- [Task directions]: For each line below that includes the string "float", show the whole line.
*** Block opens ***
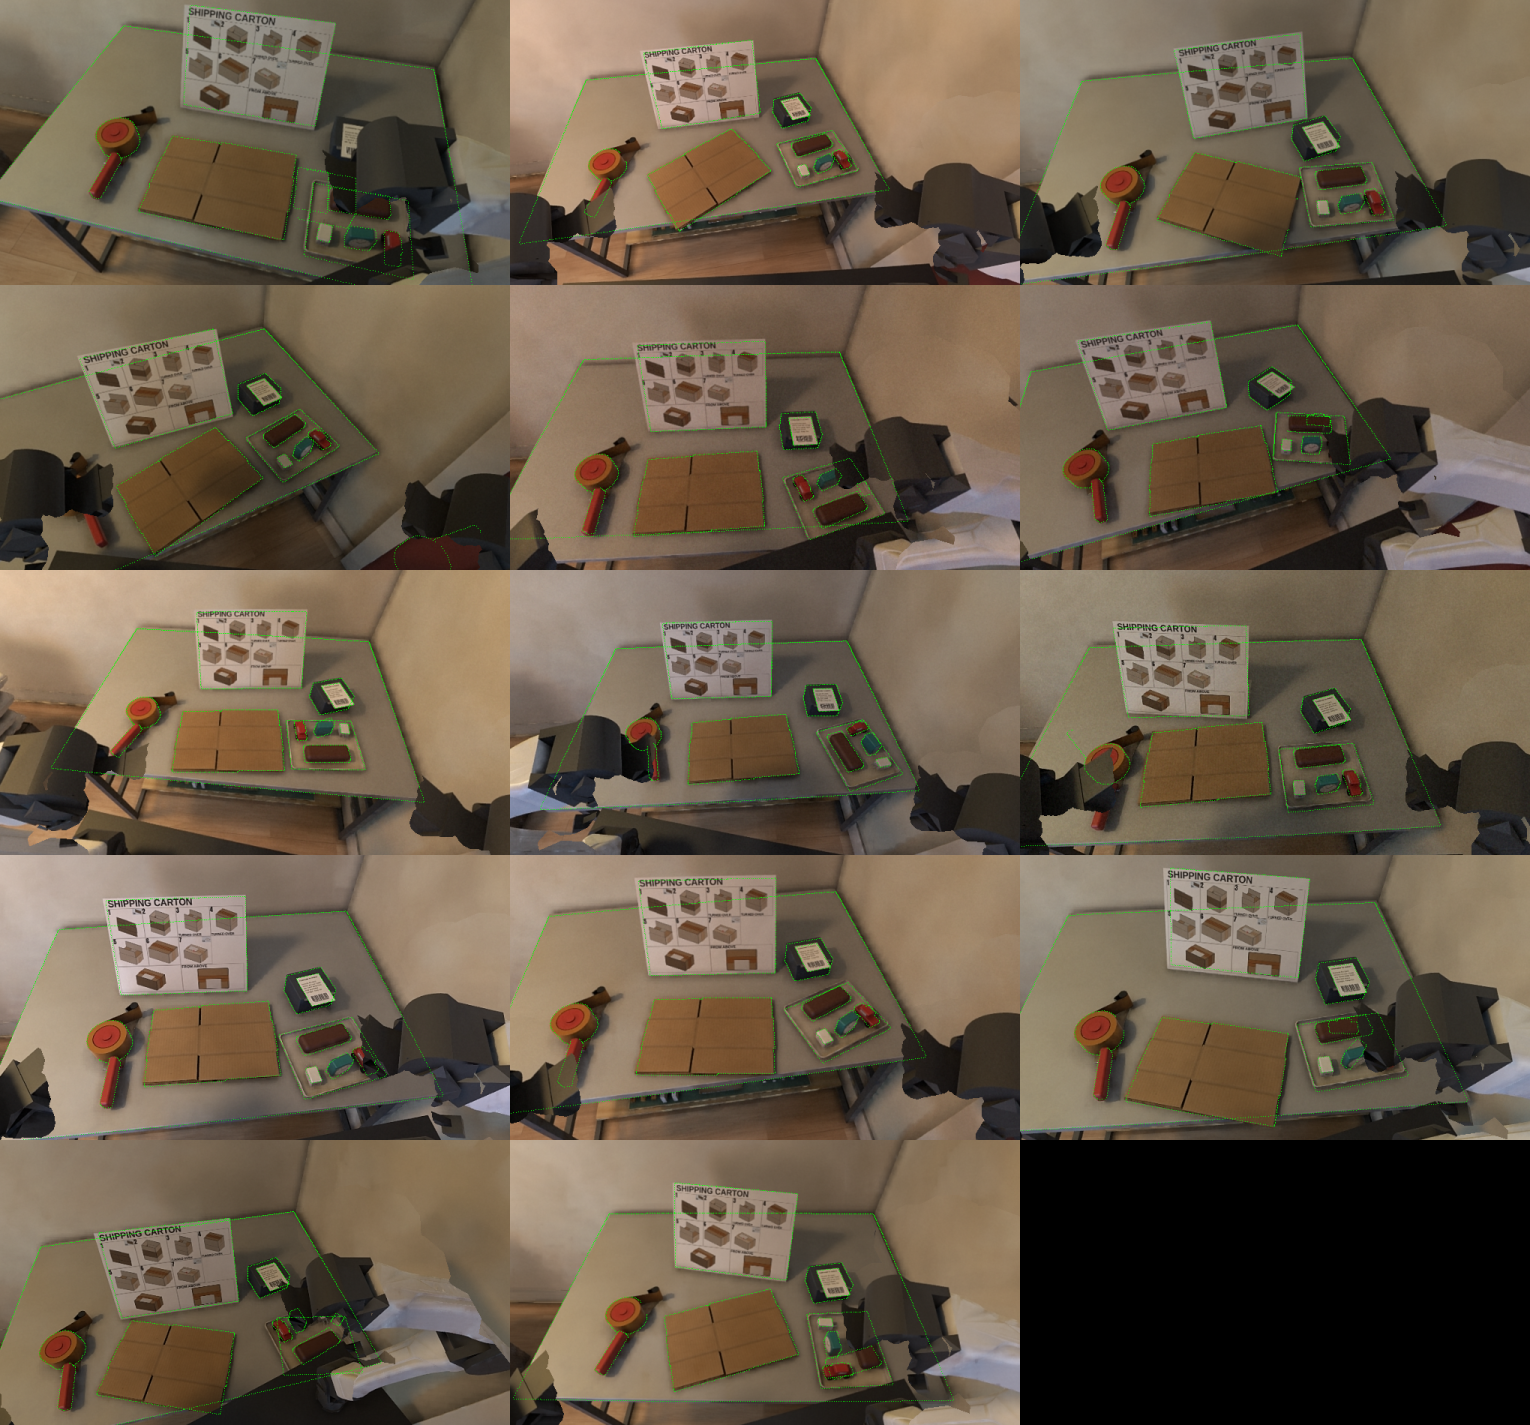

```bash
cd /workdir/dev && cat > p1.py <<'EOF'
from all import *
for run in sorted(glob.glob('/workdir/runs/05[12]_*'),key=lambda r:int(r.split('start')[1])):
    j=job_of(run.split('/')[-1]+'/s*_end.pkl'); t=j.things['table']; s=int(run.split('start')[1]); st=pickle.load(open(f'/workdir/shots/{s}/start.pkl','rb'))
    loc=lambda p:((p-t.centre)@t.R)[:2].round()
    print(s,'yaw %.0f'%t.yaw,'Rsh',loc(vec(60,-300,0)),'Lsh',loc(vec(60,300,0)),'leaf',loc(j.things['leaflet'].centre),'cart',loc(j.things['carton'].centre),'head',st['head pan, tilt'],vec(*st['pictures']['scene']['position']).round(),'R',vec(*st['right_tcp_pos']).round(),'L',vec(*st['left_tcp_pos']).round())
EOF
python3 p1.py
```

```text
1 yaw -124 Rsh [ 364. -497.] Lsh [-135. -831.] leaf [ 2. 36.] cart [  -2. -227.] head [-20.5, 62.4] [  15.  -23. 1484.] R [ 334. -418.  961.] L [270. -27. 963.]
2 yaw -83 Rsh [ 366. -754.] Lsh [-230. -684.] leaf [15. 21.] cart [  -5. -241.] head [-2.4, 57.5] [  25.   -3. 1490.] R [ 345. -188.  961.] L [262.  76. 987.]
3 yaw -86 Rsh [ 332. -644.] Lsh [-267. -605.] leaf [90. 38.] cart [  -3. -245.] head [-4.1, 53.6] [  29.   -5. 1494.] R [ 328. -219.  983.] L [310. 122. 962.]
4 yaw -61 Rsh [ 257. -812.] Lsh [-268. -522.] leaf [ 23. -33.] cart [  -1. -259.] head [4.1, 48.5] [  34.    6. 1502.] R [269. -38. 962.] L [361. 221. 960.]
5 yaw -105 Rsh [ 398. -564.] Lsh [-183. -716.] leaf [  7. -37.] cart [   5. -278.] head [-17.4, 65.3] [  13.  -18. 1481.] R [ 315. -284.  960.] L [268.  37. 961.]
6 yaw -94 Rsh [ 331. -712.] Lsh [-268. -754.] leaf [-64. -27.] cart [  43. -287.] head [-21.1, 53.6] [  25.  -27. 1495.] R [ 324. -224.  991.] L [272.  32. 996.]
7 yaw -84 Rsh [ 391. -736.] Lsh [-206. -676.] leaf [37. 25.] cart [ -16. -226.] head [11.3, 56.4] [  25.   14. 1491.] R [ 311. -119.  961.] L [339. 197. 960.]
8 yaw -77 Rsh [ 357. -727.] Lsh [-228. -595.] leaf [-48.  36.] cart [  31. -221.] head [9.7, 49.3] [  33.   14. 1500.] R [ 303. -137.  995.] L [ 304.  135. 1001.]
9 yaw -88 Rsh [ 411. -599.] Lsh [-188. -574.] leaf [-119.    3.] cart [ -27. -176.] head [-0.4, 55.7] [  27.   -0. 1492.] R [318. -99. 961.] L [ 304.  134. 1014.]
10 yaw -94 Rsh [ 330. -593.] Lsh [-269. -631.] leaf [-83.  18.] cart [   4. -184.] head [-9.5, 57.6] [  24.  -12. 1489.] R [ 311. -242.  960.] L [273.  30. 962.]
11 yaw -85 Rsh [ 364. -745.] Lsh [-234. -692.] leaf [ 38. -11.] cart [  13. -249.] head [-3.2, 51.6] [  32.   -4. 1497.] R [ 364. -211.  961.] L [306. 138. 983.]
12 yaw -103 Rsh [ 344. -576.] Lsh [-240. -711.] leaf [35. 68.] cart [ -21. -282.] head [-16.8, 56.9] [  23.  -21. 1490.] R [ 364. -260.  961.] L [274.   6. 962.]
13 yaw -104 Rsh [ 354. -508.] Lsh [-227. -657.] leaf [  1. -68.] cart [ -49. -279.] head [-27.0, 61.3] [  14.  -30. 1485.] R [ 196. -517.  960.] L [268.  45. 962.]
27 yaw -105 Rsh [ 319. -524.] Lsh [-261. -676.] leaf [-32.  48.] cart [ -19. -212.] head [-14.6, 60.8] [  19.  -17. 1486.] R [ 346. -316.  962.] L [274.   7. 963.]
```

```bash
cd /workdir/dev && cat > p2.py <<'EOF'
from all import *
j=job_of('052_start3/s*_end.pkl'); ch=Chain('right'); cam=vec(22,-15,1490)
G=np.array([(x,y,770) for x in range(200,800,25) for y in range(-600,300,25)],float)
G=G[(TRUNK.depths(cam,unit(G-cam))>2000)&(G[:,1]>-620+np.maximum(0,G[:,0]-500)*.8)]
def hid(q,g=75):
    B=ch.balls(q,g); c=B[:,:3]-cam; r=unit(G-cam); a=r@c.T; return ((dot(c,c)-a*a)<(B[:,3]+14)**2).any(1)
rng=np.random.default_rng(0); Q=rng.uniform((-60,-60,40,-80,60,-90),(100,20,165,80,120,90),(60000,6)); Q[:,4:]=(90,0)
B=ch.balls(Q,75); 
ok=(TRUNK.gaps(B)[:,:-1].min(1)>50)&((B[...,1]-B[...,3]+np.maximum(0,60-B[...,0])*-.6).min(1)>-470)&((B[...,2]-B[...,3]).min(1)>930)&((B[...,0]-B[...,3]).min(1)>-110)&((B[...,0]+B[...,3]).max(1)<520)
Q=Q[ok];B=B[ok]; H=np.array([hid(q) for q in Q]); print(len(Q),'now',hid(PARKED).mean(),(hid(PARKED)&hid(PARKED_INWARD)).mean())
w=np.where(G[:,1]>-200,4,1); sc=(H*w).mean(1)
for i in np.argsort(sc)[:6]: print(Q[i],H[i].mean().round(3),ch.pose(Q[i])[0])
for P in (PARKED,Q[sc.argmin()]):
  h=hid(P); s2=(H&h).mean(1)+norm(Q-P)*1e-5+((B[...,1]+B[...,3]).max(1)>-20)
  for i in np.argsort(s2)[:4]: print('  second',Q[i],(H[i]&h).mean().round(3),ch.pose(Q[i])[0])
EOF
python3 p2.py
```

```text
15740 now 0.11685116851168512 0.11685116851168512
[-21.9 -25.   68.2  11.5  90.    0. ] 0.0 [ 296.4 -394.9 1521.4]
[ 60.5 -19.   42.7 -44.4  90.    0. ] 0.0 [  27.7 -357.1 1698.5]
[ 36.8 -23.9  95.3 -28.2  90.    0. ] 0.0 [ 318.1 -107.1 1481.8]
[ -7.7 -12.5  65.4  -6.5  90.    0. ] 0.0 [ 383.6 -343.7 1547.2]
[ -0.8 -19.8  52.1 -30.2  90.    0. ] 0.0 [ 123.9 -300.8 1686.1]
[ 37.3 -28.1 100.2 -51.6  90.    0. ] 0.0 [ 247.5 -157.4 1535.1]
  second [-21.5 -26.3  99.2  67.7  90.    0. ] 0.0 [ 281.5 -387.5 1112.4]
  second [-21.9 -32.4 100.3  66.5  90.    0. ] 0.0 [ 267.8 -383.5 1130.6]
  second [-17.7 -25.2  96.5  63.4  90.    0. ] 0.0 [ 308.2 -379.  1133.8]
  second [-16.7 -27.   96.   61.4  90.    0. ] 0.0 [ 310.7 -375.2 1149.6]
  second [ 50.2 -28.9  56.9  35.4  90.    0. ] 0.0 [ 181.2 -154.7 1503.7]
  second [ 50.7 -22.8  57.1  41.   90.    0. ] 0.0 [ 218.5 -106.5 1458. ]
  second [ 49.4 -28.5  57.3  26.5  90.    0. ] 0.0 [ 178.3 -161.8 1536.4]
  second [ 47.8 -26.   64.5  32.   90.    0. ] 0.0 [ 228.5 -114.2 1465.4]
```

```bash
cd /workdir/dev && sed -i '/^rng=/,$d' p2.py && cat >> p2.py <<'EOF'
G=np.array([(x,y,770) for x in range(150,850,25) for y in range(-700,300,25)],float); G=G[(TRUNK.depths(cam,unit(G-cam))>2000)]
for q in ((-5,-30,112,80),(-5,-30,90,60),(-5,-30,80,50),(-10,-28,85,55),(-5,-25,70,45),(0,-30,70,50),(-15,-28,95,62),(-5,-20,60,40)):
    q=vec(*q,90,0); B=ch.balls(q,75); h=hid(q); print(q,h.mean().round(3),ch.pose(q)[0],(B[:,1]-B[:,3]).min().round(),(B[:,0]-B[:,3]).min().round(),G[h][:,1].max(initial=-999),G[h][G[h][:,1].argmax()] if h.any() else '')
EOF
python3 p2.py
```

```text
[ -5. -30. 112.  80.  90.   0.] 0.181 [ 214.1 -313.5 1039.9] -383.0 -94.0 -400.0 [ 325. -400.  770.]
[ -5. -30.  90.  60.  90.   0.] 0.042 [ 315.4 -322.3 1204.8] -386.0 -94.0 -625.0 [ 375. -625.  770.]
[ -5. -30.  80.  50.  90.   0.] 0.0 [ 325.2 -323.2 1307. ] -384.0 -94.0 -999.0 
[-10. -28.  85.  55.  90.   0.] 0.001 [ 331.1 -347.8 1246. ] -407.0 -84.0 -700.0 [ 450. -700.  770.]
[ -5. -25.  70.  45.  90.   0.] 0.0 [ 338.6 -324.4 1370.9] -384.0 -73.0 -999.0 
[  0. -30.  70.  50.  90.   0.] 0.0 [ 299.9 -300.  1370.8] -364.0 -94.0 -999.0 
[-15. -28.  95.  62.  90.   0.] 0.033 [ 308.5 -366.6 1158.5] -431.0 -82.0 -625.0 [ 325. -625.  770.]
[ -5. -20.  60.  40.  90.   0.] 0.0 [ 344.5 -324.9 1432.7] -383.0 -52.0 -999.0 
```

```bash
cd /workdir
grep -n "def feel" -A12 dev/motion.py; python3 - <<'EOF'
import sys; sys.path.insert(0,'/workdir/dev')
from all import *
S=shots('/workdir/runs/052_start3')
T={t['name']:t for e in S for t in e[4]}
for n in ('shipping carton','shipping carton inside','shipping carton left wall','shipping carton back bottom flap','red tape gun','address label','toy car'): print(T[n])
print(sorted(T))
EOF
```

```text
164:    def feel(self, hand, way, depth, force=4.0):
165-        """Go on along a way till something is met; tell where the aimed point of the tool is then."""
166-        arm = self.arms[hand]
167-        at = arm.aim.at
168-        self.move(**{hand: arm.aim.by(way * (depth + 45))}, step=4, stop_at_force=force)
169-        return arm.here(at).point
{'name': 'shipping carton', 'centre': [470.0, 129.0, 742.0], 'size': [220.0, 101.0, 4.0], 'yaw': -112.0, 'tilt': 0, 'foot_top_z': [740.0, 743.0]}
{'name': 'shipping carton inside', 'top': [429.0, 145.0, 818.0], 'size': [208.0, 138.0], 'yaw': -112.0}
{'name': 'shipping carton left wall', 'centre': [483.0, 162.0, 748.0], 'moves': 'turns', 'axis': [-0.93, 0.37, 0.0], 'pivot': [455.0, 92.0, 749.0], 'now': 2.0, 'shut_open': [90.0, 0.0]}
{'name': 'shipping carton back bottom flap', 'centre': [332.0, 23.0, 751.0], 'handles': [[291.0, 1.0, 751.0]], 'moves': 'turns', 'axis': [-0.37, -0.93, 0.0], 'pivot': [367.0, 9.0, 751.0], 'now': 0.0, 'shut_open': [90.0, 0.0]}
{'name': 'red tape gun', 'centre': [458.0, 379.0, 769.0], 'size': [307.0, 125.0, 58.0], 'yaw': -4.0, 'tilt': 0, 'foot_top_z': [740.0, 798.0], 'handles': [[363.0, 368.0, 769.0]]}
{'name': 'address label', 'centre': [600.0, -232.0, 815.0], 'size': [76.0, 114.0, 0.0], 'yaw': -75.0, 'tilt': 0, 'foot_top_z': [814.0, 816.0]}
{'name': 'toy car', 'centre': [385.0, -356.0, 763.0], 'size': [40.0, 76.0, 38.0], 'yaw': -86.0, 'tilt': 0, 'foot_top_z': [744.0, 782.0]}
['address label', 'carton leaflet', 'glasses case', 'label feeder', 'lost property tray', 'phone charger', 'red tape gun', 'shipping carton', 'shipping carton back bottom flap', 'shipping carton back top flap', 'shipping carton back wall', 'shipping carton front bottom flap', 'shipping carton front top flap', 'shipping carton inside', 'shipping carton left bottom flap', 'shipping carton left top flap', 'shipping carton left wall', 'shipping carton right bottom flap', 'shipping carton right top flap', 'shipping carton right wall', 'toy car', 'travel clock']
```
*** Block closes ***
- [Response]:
G=np.array([(x,y,770) for x in range(200,800,25) for y in range(-600,300,25)],float)
G=np.array([(x,y,770) for x in range(150,850,25) for y in range(-700,300,25)],float); G=G[(TRUNK.depths(cam,unit(G-cam))>2000)]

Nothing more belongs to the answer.